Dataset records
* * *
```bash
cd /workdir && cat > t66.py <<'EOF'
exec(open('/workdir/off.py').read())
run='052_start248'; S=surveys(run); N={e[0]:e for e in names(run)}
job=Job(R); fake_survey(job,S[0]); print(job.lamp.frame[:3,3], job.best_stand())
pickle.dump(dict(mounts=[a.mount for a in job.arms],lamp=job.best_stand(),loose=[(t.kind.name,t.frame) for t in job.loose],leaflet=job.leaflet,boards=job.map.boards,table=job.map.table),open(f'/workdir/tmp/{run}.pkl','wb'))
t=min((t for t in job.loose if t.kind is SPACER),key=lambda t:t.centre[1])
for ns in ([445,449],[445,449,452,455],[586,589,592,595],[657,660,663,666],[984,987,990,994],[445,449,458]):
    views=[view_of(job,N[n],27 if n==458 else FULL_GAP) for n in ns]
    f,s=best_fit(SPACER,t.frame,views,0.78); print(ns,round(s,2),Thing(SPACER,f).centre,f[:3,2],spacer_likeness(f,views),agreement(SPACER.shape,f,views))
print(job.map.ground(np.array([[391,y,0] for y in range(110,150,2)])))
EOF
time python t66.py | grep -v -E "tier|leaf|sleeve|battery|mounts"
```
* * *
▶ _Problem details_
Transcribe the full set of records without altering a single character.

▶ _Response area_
```bash
cd /workdir && cat > t66.py <<'EOF'
exec(open('/workdir/off.py').read())
run='052_start248'; S=surveys(run); N={e[0]:e for e in names(run)}
job=Job(R); fake_survey(job,S[0]); print(job.lamp.frame[:3,3], job.best_stand())
pickle.dump(dict(mounts=[a.mount for a in job.arms],lamp=job.best_stand(),loose=[(t.kind.name,t.frame) for t in job.loose],leaflet=job.leaflet,boards=job.map.boards,table=job.map.table),open(f'/workdir/tmp/{run}.pkl','wb'))
t=min((t for t in job.loose if t.kind is SPACER),key=lambda t:t.centre[1])
for ns in ([445,449],[445,449,452,455],[586,589,592,595],[657,660,663,666],[984,987,990,994],[445,449,458]):
    views=[view_of(job,N[n],27 if n==458 else FULL_GAP) for n in ns]
    f,s=best_fit(SPACER,t.frame,views,0.78); print(ns,round(s,2),Thing(SPACER,f).centre,f[:3,2],spacer_likeness(f,views),agreement(SPACER.shape,f,views))
print(job.map.ground(np.array([[391,y,0] for y in range(110,150,2)])))
EOF
time python t66.py | grep -v -E "tier|leaf|sleeve|battery|mounts"
```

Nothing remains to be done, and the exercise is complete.